The OECD also applies its indicator tracking expertise through the OECD Action Plan on the SDGs, endorsed by the OECD Council in December 2016. It uses a unique methodology for measuring the distance that OECD countries would need to travel in order to meet the SDG targets, set with reference to the level of ambition embodied in the wording of 2030 Agenda for Sustainable Development wherever possible. Where no clear target level is indicated in the 2030 Agenda, the plan relies on international agreements and expert opinion, and on benchmarking against the top performing 10% OECD countries. The indicators were gradually expanded in coverage between 2016 and 2019, when preliminary evidence on how these indicators have changed over time was also presented (OECD, 2019[89]). They are closely aligned with those in the UN Global Indicator List drawn from OECD sources and the UN’s SDG Global Database.

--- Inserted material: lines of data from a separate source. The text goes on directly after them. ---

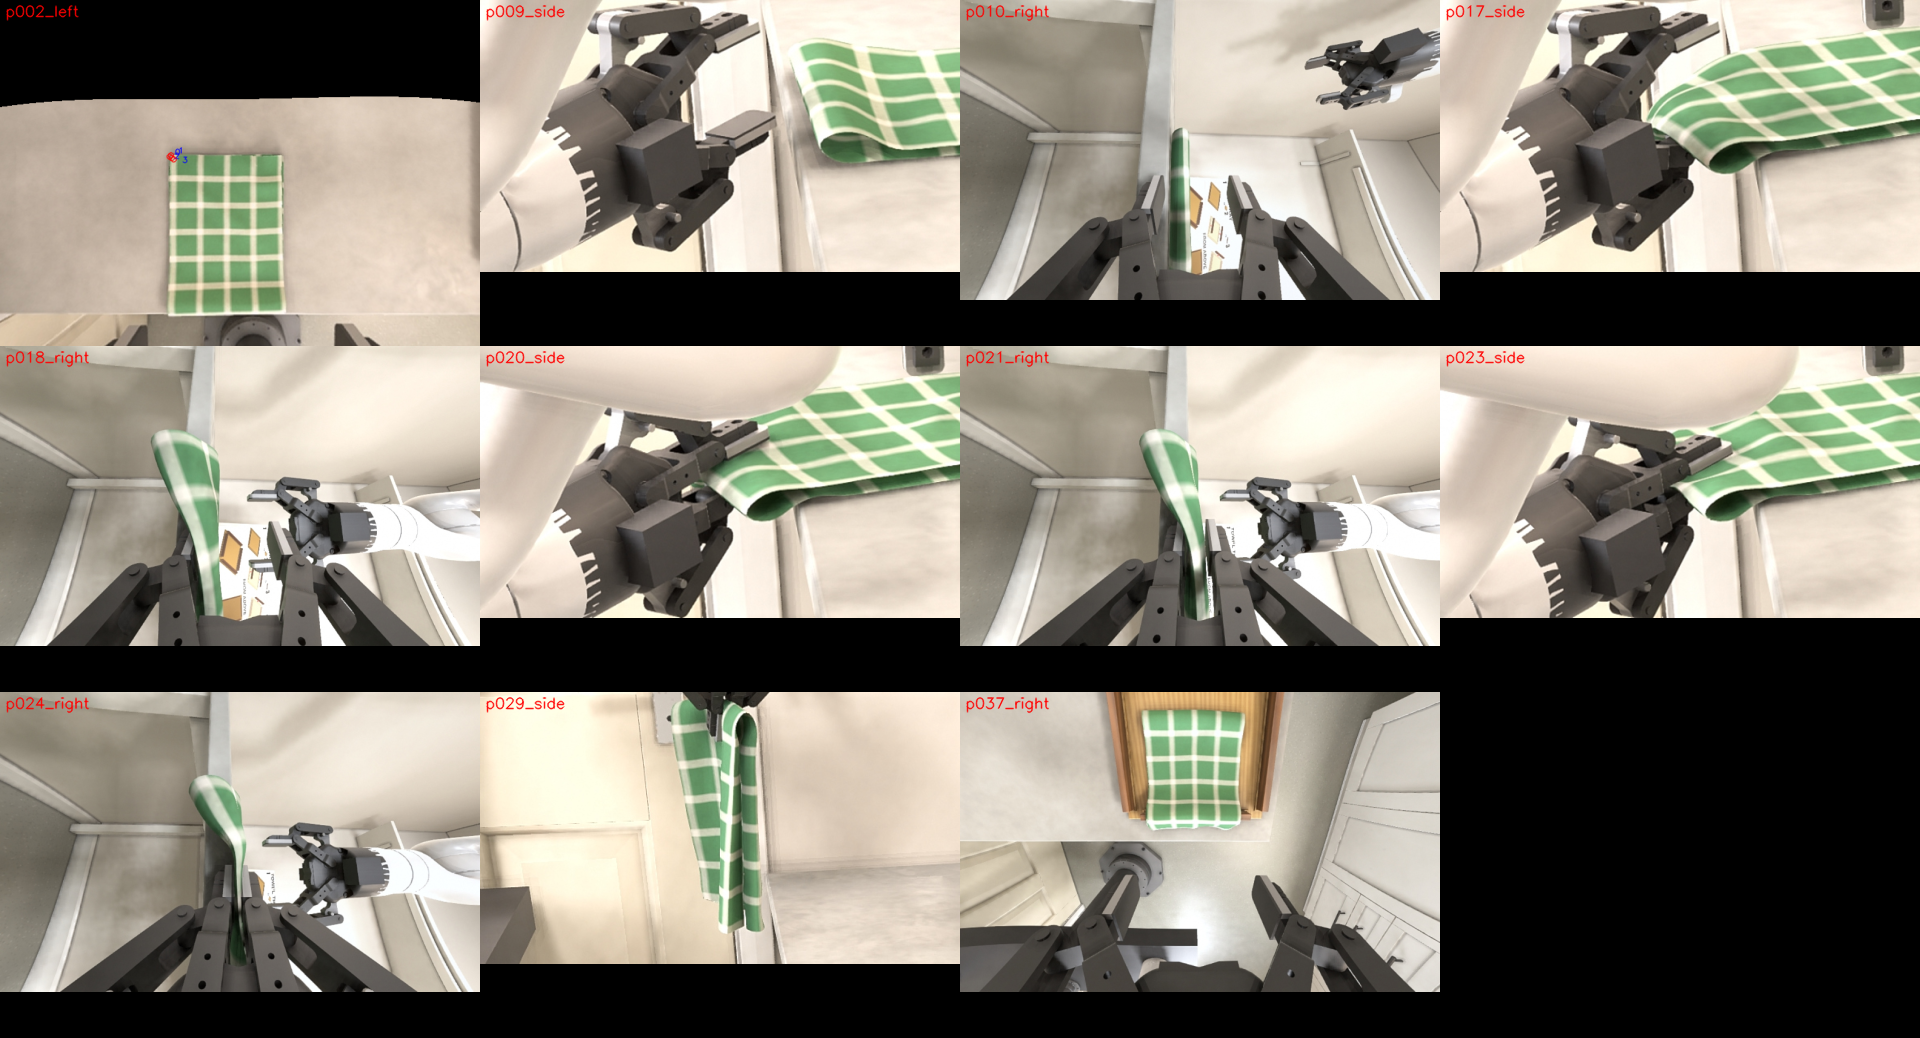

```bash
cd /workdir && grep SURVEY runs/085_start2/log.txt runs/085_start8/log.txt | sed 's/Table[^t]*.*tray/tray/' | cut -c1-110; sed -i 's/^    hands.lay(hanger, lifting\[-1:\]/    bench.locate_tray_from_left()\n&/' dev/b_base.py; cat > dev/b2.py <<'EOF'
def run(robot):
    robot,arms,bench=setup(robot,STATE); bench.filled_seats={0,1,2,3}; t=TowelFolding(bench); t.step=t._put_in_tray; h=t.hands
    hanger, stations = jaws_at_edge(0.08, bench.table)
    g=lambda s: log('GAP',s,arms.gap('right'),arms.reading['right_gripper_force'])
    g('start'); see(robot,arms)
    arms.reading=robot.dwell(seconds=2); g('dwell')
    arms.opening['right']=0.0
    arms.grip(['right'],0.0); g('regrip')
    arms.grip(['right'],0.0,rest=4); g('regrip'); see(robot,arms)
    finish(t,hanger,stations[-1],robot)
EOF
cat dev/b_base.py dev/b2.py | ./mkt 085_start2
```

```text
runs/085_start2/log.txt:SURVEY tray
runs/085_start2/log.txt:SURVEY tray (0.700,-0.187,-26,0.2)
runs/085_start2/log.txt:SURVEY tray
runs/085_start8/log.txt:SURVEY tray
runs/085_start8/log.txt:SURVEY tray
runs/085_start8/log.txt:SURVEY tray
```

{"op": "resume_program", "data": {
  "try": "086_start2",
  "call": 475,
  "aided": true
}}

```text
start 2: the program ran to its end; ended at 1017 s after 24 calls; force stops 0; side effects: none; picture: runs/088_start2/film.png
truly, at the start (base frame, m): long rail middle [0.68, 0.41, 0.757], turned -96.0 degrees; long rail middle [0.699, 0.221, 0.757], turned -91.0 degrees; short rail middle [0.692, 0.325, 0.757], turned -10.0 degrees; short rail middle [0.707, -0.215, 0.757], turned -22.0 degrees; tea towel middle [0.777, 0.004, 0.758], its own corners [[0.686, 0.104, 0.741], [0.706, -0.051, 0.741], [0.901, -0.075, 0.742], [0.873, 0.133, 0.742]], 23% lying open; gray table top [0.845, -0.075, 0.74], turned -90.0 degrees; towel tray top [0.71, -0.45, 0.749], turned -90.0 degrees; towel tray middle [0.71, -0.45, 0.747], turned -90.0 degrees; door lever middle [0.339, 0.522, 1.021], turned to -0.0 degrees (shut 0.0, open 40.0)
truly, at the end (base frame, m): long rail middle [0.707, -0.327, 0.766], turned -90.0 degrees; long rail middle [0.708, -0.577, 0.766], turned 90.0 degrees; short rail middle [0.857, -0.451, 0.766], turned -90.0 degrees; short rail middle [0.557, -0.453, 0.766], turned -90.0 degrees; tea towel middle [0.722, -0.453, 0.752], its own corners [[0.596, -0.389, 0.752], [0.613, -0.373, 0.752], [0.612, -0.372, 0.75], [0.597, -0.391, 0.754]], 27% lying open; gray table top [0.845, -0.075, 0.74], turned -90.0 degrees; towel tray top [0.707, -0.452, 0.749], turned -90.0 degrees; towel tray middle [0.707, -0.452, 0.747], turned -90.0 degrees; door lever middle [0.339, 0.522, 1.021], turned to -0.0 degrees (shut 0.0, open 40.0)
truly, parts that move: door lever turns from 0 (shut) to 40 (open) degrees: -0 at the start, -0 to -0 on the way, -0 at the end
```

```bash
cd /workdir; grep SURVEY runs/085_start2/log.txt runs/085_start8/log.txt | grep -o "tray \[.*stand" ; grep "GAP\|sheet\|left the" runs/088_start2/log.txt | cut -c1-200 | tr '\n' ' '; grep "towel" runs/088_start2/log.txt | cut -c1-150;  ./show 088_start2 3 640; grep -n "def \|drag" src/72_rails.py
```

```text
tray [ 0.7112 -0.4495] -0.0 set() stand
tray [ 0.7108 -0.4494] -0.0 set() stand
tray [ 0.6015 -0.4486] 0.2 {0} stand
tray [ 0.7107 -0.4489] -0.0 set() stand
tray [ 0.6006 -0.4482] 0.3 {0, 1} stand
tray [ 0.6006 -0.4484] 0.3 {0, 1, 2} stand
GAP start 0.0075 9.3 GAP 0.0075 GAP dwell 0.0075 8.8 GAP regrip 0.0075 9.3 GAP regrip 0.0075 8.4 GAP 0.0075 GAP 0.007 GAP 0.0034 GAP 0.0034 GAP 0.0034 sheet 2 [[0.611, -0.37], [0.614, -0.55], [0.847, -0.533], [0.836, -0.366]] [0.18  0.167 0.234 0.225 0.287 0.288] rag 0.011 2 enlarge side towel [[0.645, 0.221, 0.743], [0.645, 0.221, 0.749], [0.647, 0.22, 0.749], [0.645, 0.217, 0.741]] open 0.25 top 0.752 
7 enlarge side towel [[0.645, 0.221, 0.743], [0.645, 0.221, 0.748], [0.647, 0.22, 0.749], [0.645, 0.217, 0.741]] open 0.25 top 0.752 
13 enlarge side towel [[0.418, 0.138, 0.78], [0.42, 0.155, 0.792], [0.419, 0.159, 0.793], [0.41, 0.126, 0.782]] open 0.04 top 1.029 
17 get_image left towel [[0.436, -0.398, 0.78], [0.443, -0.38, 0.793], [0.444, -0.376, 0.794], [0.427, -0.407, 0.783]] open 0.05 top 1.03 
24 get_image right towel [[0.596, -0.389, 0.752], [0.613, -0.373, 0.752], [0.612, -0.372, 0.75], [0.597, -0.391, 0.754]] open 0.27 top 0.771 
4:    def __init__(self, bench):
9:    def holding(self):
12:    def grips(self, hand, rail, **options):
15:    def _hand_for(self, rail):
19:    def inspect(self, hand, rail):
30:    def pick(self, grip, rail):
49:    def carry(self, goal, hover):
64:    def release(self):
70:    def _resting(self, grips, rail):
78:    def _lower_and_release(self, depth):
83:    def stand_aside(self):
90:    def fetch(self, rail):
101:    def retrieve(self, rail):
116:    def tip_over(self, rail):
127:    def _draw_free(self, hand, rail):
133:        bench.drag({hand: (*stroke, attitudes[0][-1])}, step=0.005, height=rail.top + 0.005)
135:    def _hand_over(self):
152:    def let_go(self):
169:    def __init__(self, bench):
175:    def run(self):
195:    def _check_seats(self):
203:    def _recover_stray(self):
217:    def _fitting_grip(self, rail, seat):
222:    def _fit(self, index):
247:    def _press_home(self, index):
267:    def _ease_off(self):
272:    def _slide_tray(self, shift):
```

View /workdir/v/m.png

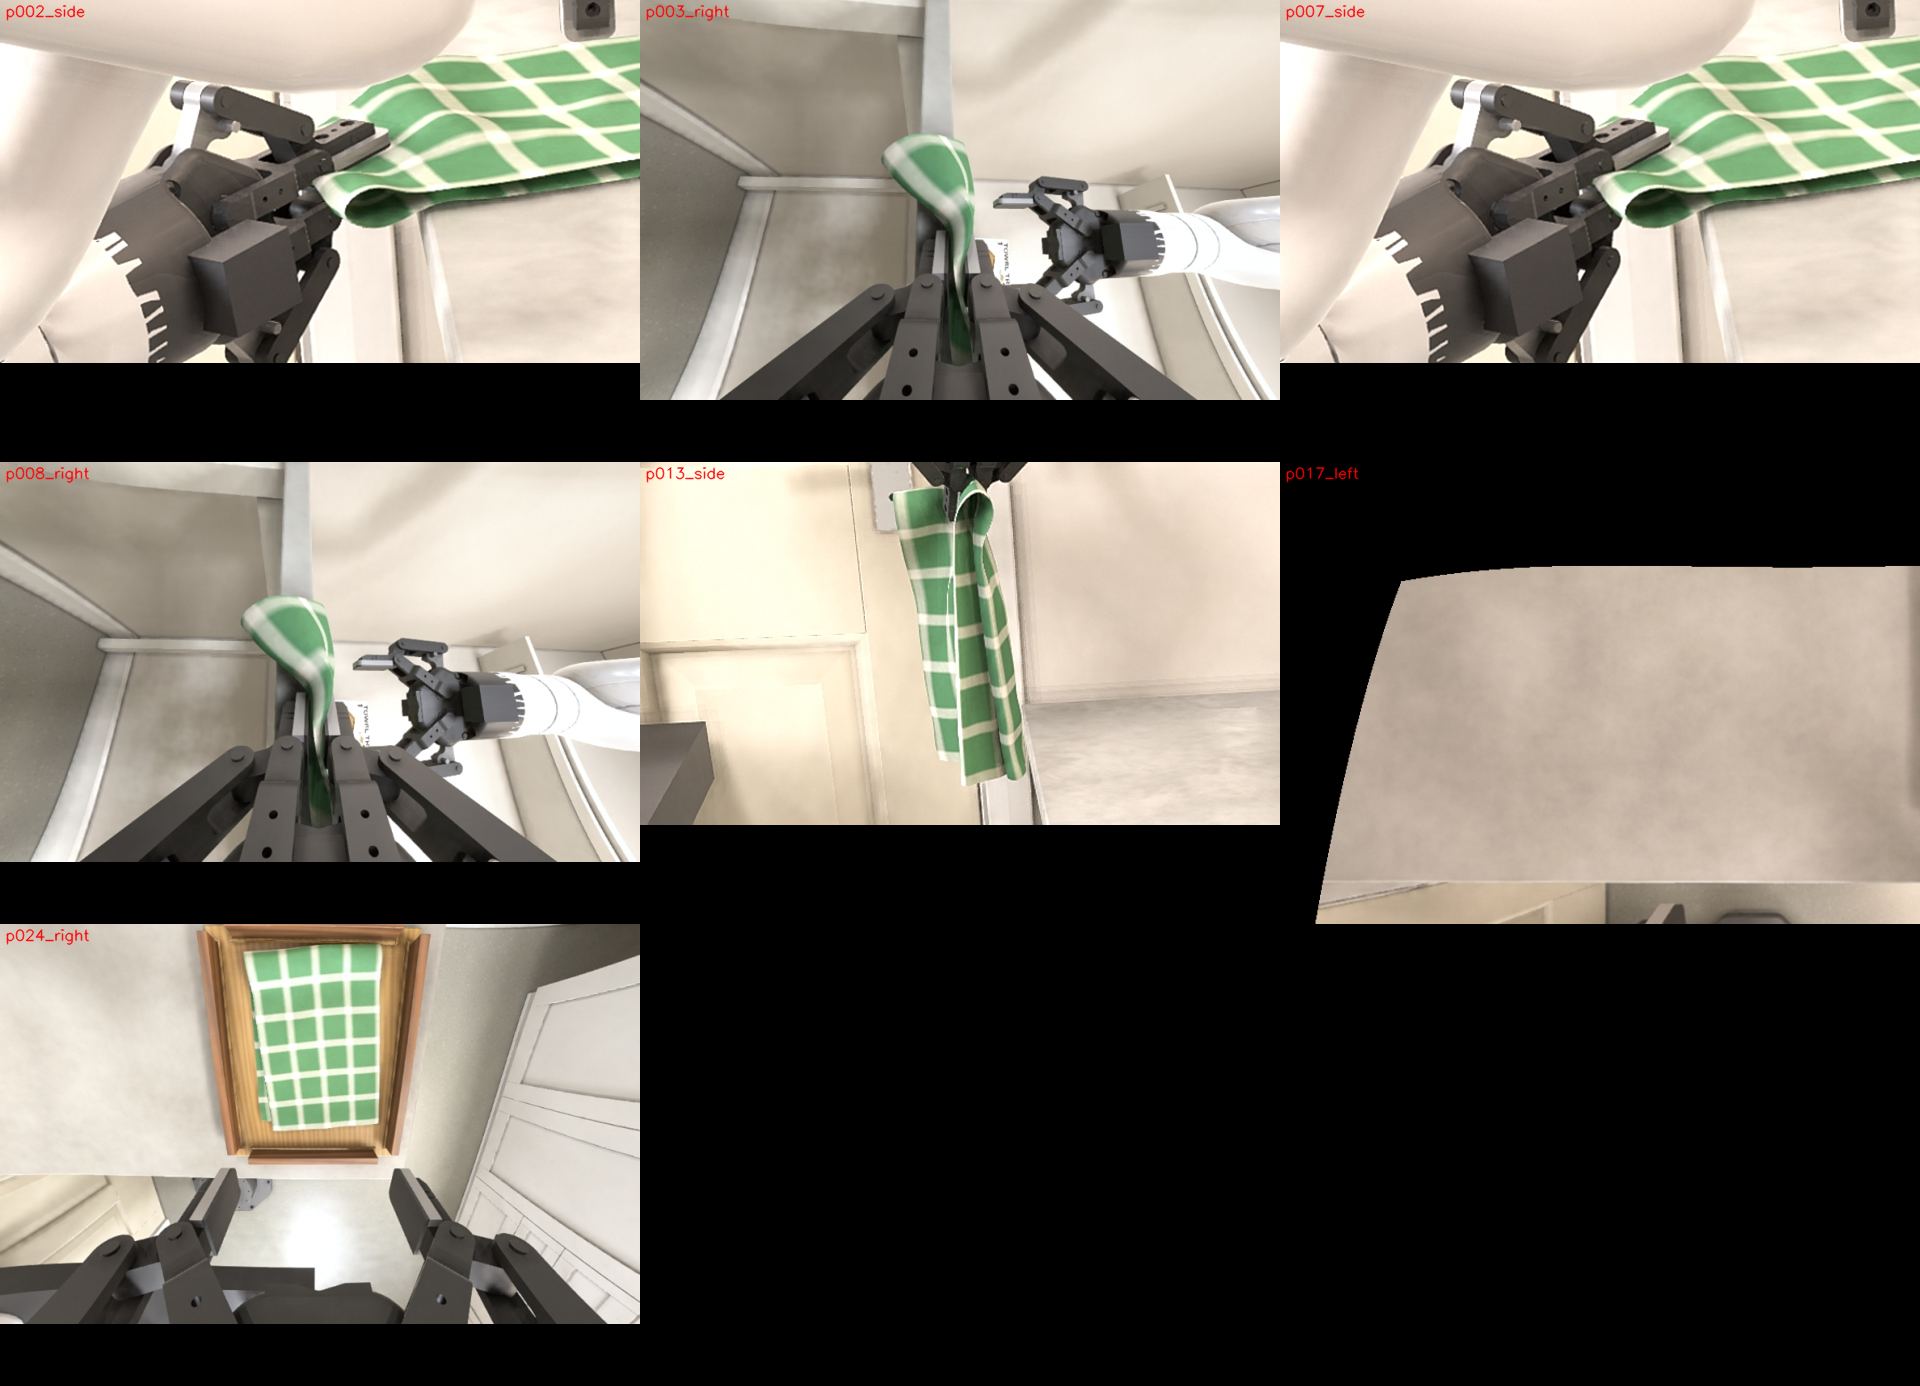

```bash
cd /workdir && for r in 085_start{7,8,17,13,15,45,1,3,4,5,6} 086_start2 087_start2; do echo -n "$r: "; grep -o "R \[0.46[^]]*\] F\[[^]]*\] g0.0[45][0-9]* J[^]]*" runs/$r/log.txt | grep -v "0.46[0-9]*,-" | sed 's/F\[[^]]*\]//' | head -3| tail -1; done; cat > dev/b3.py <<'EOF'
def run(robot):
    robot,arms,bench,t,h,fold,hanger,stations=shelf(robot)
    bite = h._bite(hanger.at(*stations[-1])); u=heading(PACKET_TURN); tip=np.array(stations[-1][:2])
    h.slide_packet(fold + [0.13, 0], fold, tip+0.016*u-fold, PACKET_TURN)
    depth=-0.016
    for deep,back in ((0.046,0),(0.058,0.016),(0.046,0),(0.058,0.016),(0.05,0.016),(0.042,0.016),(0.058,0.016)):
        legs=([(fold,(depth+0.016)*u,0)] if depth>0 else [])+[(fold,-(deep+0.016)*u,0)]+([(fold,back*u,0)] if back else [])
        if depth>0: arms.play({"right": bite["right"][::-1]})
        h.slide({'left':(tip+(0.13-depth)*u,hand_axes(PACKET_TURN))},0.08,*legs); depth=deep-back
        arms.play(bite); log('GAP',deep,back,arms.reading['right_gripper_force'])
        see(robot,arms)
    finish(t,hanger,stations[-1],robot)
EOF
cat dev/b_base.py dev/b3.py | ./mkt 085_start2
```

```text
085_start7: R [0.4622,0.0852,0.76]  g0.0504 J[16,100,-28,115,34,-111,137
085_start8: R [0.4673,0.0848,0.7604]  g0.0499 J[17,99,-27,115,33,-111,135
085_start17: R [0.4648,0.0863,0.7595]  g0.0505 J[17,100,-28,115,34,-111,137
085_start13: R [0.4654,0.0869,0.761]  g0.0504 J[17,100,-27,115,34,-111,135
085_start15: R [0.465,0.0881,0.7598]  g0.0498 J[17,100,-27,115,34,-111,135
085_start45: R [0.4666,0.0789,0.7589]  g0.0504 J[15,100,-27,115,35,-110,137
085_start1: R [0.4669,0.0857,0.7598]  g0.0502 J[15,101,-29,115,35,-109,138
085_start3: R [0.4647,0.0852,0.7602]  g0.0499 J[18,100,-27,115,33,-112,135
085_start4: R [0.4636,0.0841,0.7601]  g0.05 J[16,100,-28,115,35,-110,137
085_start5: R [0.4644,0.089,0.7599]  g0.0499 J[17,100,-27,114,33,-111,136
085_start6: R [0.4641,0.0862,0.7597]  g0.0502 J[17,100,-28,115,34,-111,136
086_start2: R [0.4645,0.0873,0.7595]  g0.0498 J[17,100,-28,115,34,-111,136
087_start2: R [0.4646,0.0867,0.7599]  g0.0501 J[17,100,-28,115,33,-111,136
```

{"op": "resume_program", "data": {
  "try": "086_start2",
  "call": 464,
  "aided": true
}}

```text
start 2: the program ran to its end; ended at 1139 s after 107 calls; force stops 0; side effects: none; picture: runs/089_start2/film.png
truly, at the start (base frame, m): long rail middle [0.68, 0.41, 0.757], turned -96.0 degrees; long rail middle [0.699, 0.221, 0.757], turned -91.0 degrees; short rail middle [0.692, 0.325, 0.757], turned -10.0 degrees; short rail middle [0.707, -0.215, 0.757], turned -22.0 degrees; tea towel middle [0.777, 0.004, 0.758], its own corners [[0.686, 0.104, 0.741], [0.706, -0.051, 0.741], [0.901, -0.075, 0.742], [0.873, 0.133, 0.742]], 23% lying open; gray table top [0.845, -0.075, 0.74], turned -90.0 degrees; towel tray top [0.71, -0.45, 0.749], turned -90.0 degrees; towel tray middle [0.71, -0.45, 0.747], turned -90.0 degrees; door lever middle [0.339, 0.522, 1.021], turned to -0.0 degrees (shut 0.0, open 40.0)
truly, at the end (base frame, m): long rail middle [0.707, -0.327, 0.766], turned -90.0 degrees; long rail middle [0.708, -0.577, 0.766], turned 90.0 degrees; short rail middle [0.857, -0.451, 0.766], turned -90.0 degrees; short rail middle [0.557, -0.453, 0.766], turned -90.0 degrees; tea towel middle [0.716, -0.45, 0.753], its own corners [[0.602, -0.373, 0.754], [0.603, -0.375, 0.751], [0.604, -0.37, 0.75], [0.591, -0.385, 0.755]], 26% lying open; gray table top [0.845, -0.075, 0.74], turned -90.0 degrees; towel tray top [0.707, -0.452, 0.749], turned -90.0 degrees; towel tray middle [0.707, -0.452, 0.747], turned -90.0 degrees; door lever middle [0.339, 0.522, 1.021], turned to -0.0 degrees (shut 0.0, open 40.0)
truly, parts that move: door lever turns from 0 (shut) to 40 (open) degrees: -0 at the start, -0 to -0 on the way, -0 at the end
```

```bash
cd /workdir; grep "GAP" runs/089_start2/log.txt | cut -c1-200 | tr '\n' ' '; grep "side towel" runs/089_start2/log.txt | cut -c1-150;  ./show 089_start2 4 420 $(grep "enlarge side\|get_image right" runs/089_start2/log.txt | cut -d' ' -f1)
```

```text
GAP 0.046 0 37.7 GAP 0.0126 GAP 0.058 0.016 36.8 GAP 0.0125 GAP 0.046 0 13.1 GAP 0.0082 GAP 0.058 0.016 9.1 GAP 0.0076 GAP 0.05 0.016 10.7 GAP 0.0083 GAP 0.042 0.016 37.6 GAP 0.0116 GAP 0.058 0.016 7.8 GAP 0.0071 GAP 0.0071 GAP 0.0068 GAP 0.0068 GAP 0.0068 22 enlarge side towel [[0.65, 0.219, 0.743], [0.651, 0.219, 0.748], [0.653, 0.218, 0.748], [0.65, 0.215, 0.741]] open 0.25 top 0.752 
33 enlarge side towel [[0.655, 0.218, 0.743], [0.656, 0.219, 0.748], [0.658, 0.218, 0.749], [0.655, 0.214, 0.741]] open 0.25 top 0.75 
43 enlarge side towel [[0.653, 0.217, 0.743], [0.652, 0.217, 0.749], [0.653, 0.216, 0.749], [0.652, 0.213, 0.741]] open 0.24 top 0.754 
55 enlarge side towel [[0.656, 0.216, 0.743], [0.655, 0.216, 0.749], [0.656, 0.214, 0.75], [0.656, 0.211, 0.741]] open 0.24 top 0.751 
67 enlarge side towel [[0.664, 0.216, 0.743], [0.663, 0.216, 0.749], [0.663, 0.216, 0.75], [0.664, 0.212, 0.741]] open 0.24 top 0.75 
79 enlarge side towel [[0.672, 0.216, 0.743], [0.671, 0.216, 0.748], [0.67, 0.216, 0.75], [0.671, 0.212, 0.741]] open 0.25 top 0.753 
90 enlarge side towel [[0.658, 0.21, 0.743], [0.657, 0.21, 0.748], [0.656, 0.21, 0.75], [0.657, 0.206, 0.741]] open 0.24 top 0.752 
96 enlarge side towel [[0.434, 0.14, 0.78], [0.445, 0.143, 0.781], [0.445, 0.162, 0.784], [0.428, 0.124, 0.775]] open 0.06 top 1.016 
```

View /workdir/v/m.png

As shown by this overview of work carried out in the last twelve years, the context for developing trade and environmental indicators is particularly dynamic and supportive, generating a growing set of indicators from which trade and environment indicators can be selected and refined. The current set of indicators has already proved useful to advance empirical analysis on several of the issues covered in this report. These issues often intersect at the crossroads between several broad areas of study: environmental policy tools, trade policy instruments and international competitiveness, where qualitative approaches need to be bolstered by quantitative analysis and modelling. There is considerable potential to exploit existing indicators for further analytical work. In addition, some trade and environment themes could benefit from the development of new and more precise indicators to help with policy design and evaluation (see Chapter 6).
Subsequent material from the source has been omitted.